Leonardo DiCaprio sofre menos em “Titanic”, em que morre de frio num mar gelado após um naufrágio, que em “O Regresso”. Sofre menos em “O Homem da Máscara de Ferro”, em que passa anos preso com uma máscara na cara a mando de seu próprio irmão, que em “O Regresso”. Sofre menos em “Romeu + Julieta”, em que se mata ao achar que sua mulher morreu, que em “O Regresso”. DiCaprio quase sempre sofre nos filmes, mas nada se compara a “O Regresso”, que estreia nesta quinta (4). Em mais de duas horas e meia, seu personagem, Hugh Glass é atacado por um urso, abandonado pelos companheiros, quase morre sufocado, afogado, esfaqueado, alvejado por flechas e a lista só cresce.
Fica difícil saber o quanto do que se vê é atuação e o quanto é sofrimento real — o ator disse em entrevistas que realmente comeu fígado cru de bisão, dormiu em carcaças de animal, entrou em rios congelados e quase teve hipotermia mais de uma vez. Com meia dúzia de falas no filme todo, DiCaprio não demonstra tantas nuances quanto em outros trabalhos. Hugh Glass não tem o charme de Jack, de “Titanic”, ou o humor de Jordan Belfort, de “O Lobo de Wall Street”. É só dor e sofrimento, dor e sofrimento. Como o Oscar tende a recompensar os atores por esforço e comprometimento, DiCaprio finalmente deve levar o prêmio e acabar com as piadas, apesar de ter tido outras performances mais, digamos, interessantes no passado.

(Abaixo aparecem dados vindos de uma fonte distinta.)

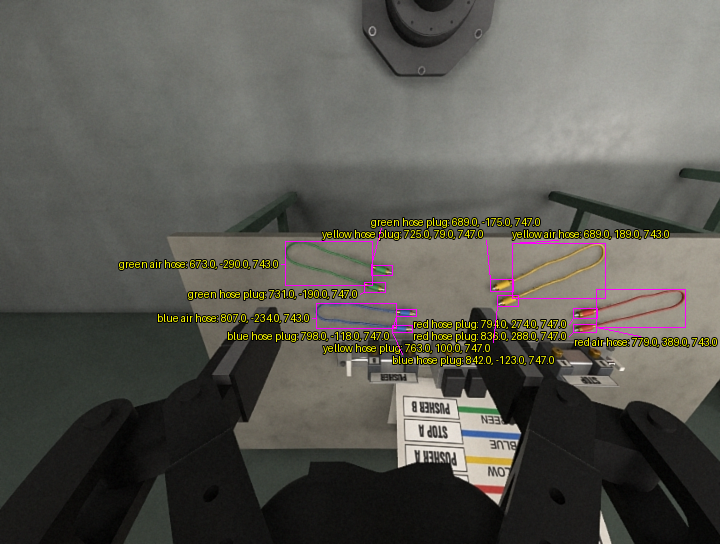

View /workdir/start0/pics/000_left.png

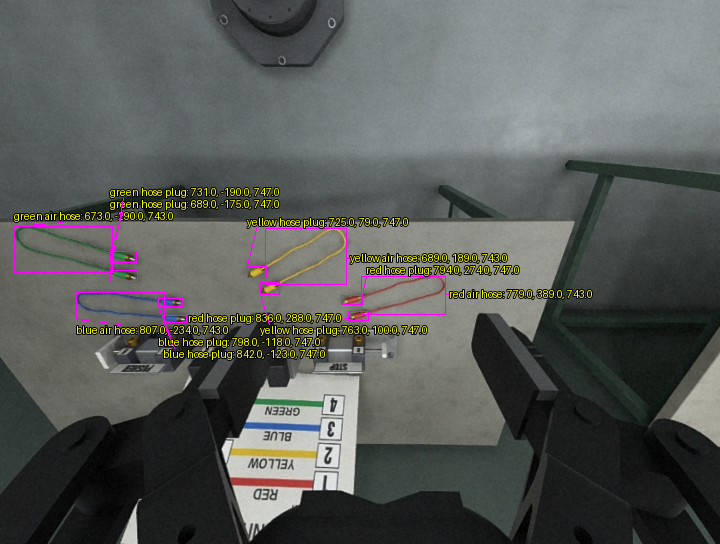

Mas, como história, “O Regresso” não é nada demais. Tanto que tem o maior número de indicações ao Oscar, disputando 12 categorias, mas roteiro não é uma delas. Hugh Glass faz parte de um grupo de americanos caçadores e vendedores de peles, até ser atacado por um urso que o vê como ameaça a seus filhotes. Todo machucado e sem poder falar, Glass é abandonado pelos companheiros, que deixam um pequeno grupo encabeçado por Fitzgerald (Tom Hardy) com ele para que seja enterrado quando finalmente morrer. Só que Fitzgerald não está a fim de esperar: ele enterra o companheiro vivo e parte sem olhar para trás.
Durante o resto do filme, Leonardo DiCaprio grunhe, cambaleia e se arrasta pela neve para se vingar de Fitzgerald. No caminho, enfrenta tempestades, pesca com as próprias mãos e come o peixe cru (parece até bom comparado ao fígado que vem depois), cauteriza as próprias feridas e foge de diferentes inimigos — de índios a outros grupos de caçadores. Sozinho em outro planeta, Matt Damon tem a vida mais fácil que DiCaprio em seu “Perdido em Marte”, também uma história de sobrevivência, mas bem mais otimista.
“O Regresso” é bruto: em um momento, a lente da câmera fica manchada de sangue. Hugh Glass não chega a ser estuprado por um urso, como dizia um boato bizarro que circulou meses atrás, mas o ataque é violentíssimo. Quando você acha que acabou e respira aliviado, o urso volta para um repeteco e joga DiCaprio pra lá e pra cá.
O filme impressiona pelo aspecto técnico. Foi feito para ser visto no cinema, como “Gravidade”, que tem o mesmo diretor de fotografia, atual bicampeão do Oscar, Emmanuel Lubezki. As imagens são maravilhosas e foi tudo filmado com luz natural, em condições climáticas bem difíceis. Valeu a pena, dá vontade de viver num mundo em que ele seja diretor de fotografia. Em alguns momentos, o filme lembra “A Árvore da Vida”, de Terrence Malik, e não é gratuito: Lubezki também foi responsável pela fotografia. É um filme lindíssimo, mas como história bate numa tecla só e são horas de pura tortura. Quem diria que algum personagem de DiCaprio conseguiria ter uma experiência mais infeliz com gelo que o Jack, de “Titanic”.